Les « Partitions« , rares chants que j’ai pu retrouver de lui et qu’il n’avait déclarés ni à la SACEM, ni au SECLI, n’ayant en tête que la louange du Seigneur et, en aucune façon, un quelconque profit personnel (beaucoup de soi-disant compositeurs actuels feraient bien d’en prendre de la graine). Figure également dans cet article la reconstitution de la dernière improvisation qu’il donna à l’église Sainte Madeleine de Bagnoles de l’Orne.
Les Académies d’orgue
Les Académies d’orgue furent pour moi une occasion magnifique de découvrir ou de redécouvrir certains aspects de la musique d’orgue. J’y reviendrai plus longuement car la chose peut intéresser les connaisseurs. Mais ce fut pour moi un grand privilège de pouvoir travailler un peu :
- Le baroque français à Saint Maximin de Provence en 1963 avec Pierre Cochereau, René Saorgin et Marcel Prévost
- Jean Sébastien Bach à Saint Donat en 1986 avec Marie Claire Alain.
- A nouveau le baroque français à Saint Bertrand de Comminges en 1987 avec Michel Chapuis et Jean Saint Arroman
- Le baroque italien aux Andelys en 1988 avec Andrea Marcon
- Le baroque nordique à Falaise et Argentan en 1988 et 2005 avec Willem Poot
- L’improvisation à Romainmôtier (CH) en 2004 avec Rudolf Lutz et Emmanuel Le Divellec
- Le baroque espagnol en un cours particulier avec Guy Bovet la même année.
Michel Trique
Je ne peux pas dire que j’ai été l’élève de Michel Trique, organiste de la Cathédrale de Laval. Mais il est indéniable que j’ai travaillé avec lui pendant des heures :
- Tout d’abord pour préparer les œuvres à 2 ou 3 orgues dans lesquelles nous nous sommes produits en maintes occasions – Ses outils de travail favoris étaient le métronome et surtout le chronomètre; il m’a certainement donné le sens d’une grande rigueur que je n’avais sans doute pas assez spontanément.

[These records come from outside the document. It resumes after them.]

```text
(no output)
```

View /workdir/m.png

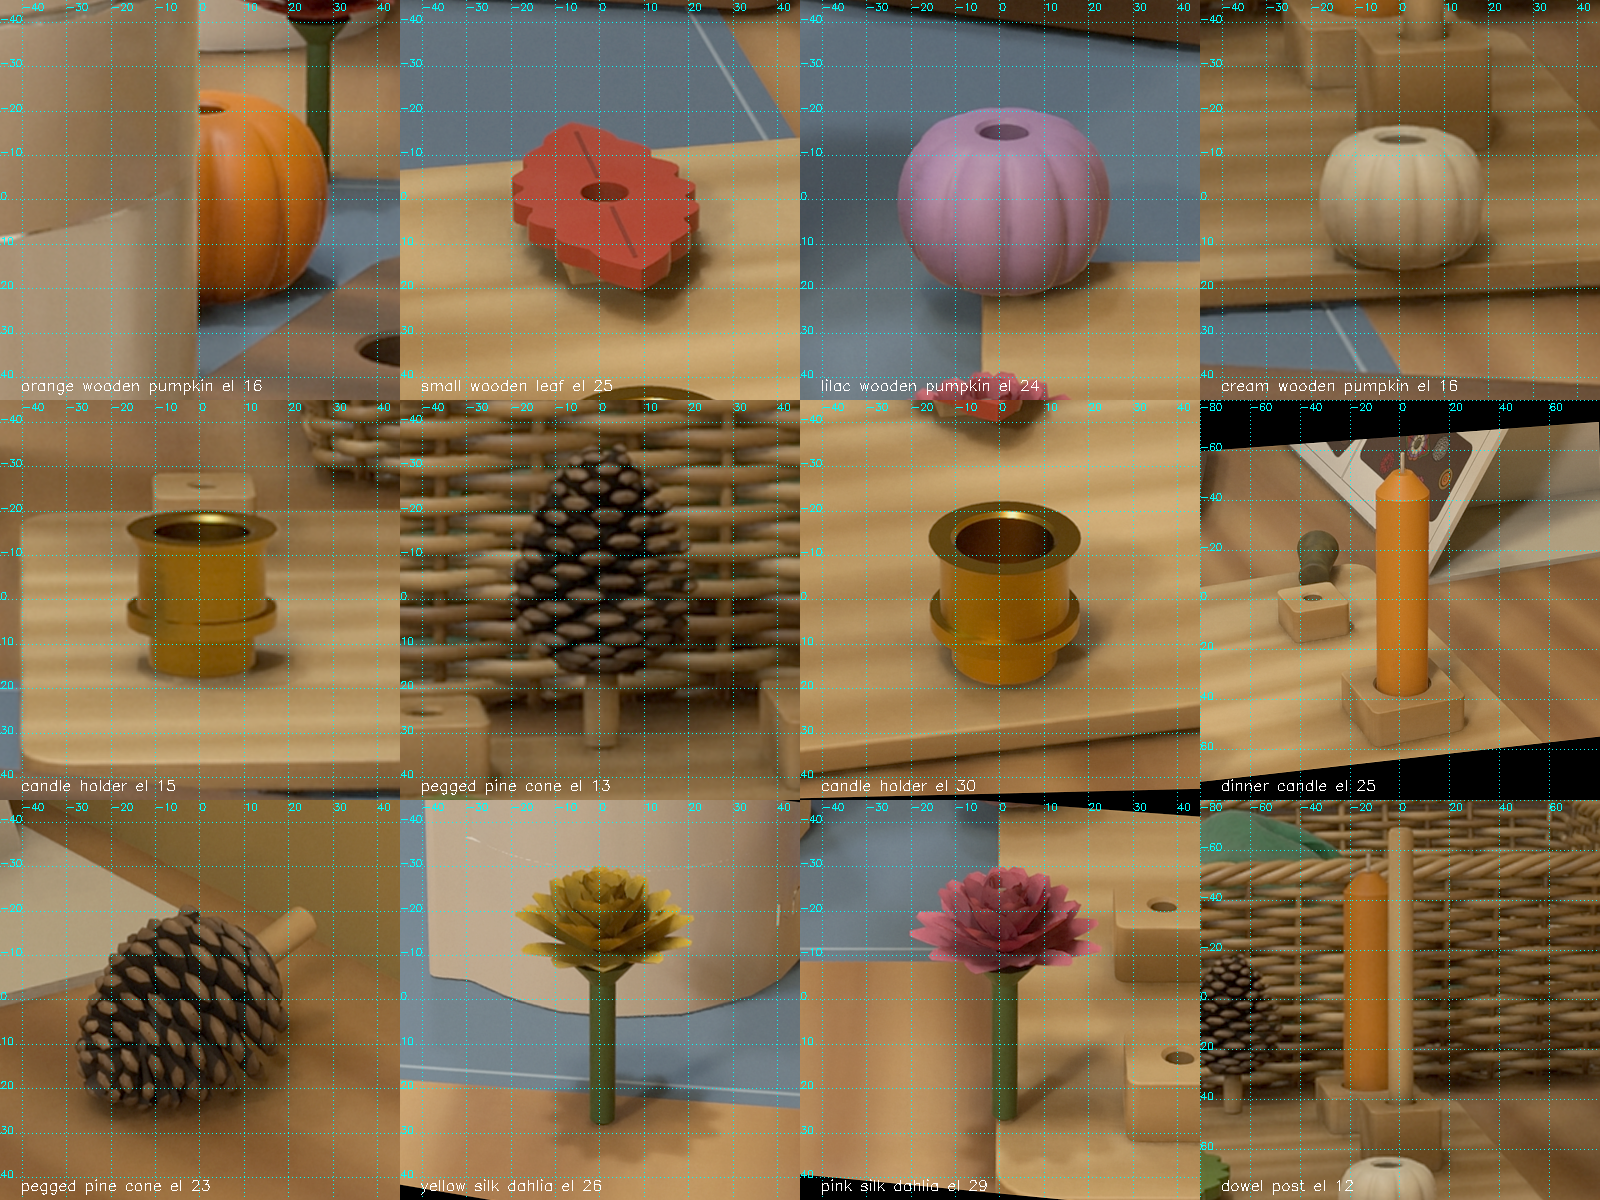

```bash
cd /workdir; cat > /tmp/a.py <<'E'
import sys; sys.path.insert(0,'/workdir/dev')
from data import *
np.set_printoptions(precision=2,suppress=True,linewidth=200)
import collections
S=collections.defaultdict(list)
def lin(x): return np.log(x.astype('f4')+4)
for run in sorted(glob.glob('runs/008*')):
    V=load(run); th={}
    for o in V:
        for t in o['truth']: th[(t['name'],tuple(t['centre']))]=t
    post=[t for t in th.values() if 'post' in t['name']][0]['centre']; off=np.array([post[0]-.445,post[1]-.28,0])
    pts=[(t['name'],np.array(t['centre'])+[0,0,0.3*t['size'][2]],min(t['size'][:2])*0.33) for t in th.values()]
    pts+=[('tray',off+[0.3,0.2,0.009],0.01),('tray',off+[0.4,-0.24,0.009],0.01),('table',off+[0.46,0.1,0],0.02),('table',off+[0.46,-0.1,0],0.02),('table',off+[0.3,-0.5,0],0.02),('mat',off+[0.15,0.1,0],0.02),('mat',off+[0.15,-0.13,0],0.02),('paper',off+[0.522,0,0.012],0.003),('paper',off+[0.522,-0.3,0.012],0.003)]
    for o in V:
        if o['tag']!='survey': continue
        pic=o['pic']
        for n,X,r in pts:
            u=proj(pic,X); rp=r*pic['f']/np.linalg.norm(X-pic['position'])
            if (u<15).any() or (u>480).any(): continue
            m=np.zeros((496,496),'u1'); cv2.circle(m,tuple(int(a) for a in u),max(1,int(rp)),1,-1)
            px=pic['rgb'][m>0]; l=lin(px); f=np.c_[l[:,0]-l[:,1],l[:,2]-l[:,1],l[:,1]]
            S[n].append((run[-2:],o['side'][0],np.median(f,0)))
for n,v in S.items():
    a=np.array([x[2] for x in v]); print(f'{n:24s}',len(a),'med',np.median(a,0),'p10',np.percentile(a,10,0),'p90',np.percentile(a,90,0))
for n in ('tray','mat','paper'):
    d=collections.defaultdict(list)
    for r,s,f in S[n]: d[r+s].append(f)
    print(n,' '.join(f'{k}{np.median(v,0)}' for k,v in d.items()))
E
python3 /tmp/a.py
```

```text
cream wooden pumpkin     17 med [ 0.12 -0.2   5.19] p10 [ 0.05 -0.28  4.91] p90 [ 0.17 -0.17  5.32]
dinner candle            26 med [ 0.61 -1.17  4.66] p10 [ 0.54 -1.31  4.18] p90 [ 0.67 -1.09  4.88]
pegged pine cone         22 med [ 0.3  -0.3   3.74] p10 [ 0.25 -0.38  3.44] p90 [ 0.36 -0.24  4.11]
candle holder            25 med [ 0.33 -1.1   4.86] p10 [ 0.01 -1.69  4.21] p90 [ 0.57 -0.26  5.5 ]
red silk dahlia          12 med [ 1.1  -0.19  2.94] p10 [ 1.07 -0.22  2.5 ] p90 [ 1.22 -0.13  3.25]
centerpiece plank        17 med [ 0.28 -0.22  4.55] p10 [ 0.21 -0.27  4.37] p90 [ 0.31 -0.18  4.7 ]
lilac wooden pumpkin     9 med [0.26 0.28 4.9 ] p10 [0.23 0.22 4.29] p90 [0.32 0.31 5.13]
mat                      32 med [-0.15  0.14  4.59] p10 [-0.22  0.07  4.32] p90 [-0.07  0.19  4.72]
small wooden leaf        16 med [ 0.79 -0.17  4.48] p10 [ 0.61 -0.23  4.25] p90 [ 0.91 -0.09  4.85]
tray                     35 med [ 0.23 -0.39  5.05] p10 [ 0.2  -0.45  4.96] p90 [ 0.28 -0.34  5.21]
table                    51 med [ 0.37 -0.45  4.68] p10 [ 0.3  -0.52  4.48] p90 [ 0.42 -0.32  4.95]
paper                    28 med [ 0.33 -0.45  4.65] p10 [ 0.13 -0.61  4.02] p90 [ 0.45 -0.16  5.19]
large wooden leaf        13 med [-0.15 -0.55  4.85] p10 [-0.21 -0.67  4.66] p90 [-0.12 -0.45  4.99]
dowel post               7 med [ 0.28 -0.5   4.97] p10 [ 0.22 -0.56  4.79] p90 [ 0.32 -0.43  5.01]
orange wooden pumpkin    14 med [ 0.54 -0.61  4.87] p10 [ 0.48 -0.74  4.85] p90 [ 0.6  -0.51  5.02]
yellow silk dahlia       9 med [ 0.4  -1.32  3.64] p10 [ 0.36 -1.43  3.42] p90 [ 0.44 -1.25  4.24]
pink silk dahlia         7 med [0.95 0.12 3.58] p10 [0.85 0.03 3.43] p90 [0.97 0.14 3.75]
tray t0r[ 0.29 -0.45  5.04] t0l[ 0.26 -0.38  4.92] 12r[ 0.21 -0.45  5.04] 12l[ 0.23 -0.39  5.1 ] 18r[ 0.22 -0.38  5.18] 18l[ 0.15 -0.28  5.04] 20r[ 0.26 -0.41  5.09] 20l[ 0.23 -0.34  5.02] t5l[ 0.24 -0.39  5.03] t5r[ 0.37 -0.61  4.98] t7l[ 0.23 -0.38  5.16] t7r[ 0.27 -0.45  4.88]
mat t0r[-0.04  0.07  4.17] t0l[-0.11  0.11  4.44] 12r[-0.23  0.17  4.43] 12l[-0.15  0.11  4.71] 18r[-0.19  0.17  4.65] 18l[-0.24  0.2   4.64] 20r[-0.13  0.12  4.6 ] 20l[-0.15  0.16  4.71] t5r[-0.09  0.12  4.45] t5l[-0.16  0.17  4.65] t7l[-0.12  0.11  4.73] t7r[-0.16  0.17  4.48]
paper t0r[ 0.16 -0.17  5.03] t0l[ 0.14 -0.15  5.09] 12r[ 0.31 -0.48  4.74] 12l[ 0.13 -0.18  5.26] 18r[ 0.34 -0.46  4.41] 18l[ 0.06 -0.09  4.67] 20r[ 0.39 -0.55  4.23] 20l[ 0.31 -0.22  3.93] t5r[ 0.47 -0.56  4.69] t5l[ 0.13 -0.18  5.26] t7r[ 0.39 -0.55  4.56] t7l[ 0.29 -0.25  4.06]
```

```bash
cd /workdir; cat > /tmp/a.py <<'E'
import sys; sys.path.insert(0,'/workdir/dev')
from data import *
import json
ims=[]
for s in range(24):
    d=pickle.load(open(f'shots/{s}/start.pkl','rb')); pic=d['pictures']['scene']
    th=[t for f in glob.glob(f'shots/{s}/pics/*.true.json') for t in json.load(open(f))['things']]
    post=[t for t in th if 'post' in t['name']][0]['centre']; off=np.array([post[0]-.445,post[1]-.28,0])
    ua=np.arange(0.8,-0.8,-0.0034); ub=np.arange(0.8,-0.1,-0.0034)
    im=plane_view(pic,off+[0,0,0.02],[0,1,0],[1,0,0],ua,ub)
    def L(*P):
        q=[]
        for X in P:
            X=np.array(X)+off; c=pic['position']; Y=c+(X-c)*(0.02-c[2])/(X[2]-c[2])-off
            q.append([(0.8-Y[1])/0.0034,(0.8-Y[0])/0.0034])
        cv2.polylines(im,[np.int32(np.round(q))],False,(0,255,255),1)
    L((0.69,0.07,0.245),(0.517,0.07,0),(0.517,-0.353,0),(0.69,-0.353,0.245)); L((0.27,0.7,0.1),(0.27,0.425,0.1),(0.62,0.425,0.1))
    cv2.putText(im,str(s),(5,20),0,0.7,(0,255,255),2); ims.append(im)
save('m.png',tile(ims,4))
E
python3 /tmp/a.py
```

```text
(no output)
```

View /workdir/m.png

- Plus particulièrement encore pour apprendre son « Livre d’orgue dans la tradition classique française » qu’il me dédia et me fit jouer pour la première fois à Bagnoles de l’Orne – Un véritable enseignement était ici obligatoire; même si les titres des différentes pièces du Livre indiquent clairement la registration, il est beaucoup de nuances d’interprétation qui ne figurent pas sur la partition.
Merci à ma chère maman qui fut la première à découvrir chez moi une certaine appétence pour les sons harmonieux. Merci à tous ces initiateurs et ces professeurs qui m’ont transmis l’amour de la musique et de l’orgue en particulier.